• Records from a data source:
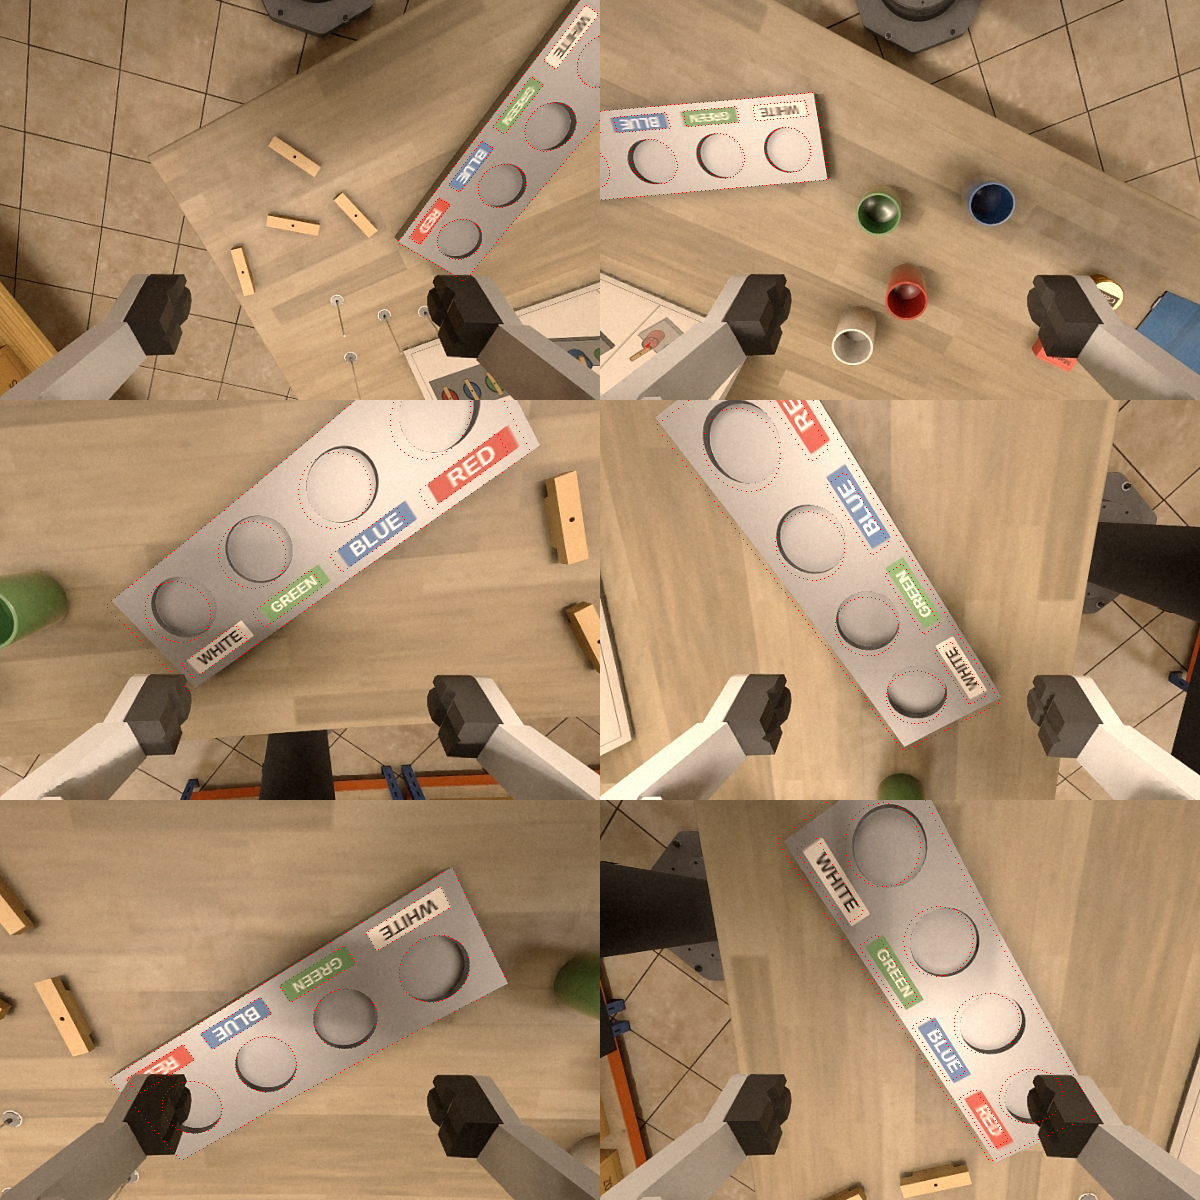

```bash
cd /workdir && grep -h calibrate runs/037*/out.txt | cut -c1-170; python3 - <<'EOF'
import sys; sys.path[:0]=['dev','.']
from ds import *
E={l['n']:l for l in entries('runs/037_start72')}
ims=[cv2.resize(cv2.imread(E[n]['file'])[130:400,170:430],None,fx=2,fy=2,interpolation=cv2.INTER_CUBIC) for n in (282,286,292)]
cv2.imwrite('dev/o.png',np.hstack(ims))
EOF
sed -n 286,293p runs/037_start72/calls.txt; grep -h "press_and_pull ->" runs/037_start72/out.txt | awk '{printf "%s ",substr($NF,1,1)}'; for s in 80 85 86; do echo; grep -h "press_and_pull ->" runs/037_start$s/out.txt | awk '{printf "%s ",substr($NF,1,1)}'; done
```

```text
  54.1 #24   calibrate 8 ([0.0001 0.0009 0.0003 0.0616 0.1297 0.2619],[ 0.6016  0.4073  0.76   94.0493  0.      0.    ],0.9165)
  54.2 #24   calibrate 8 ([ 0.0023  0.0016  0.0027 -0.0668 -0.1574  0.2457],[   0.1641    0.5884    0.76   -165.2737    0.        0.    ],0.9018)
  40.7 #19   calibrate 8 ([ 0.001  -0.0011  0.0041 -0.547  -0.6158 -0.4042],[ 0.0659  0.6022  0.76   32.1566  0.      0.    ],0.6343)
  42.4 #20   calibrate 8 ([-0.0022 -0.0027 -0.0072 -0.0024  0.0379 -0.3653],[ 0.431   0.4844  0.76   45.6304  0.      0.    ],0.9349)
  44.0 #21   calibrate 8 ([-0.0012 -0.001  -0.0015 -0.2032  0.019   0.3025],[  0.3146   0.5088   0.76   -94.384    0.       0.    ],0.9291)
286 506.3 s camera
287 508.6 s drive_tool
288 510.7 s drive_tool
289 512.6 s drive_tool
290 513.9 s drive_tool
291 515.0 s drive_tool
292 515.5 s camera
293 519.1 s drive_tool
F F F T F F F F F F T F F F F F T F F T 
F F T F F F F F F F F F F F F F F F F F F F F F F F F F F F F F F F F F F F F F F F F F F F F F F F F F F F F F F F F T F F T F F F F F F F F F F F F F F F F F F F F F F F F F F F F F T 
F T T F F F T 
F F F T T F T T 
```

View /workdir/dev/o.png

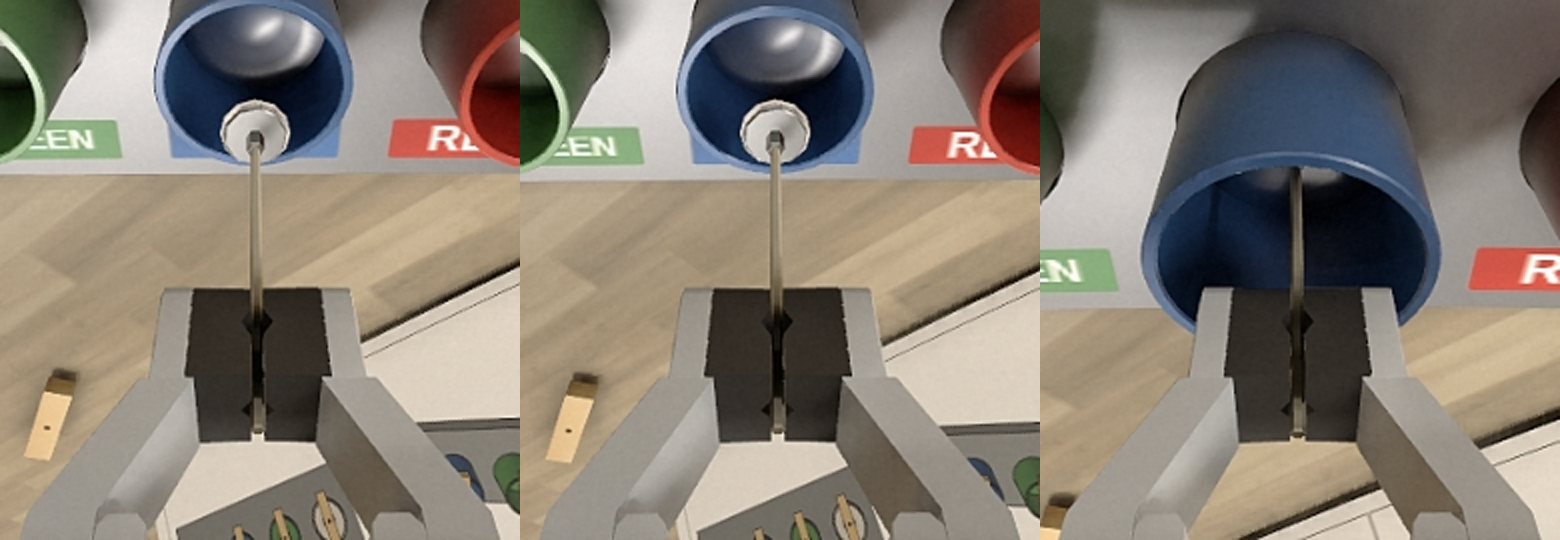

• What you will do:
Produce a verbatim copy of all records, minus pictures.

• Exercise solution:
```bash
cd /workdir && grep -h calibrate runs/037*/out.txt | cut -c1-170; python3 - <<'EOF'
import sys; sys.path[:0]=['dev','.']
from ds import *
E={l['n']:l for l in entries('runs/037_start72')}
ims=[cv2.resize(cv2.imread(E[n]['file'])[130:400,170:430],None,fx=2,fy=2,interpolation=cv2.INTER_CUBIC) for n in (282,286,292)]
cv2.imwrite('dev/o.png',np.hstack(ims))
EOF
sed -n 286,293p runs/037_start72/calls.txt; grep -h "press_and_pull ->" runs/037_start72/out.txt | awk '{printf "%s ",substr($NF,1,1)}'; for s in 80 85 86; do echo; grep -h "press_and_pull ->" runs/037_start$s/out.txt | awk '{printf "%s ",substr($NF,1,1)}'; done
```

```text
  54.1 #24   calibrate 8 ([0.0001 0.0009 0.0003 0.0616 0.1297 0.2619],[ 0.6016  0.4073  0.76   94.0493  0.      0.    ],0.9165)
  54.2 #24   calibrate 8 ([ 0.0023  0.0016  0.0027 -0.0668 -0.1574  0.2457],[   0.1641    0.5884    0.76   -165.2737    0.        0.    ],0.9018)
  40.7 #19   calibrate 8 ([ 0.001  -0.0011  0.0041 -0.547  -0.6158 -0.4042],[ 0.0659  0.6022  0.76   32.1566  0.      0.    ],0.6343)
  42.4 #20   calibrate 8 ([-0.0022 -0.0027 -0.0072 -0.0024  0.0379 -0.3653],[ 0.431   0.4844  0.76   45.6304  0.      0.    ],0.9349)
  44.0 #21   calibrate 8 ([-0.0012 -0.001  -0.0015 -0.2032  0.019   0.3025],[  0.3146   0.5088   0.76   -94.384    0.       0.    ],0.9291)
286 506.3 s camera
287 508.6 s drive_tool
288 510.7 s drive_tool
289 512.6 s drive_tool
290 513.9 s drive_tool
291 515.0 s drive_tool
292 515.5 s camera
293 519.1 s drive_tool
F F F T F F F F F F T F F F F F T F F T 
F F T F F F F F F F F F F F F F F F F F F F F F F F F F F F F F F F F F F F F F F F F F F F F F F F F F F F F F F F F T F F T F F F F F F F F F F F F F F F F F F F F F F F F F F F F F T 
F T T F F F T 
F F F T T F T T 
```

View /workdir/dev/o.png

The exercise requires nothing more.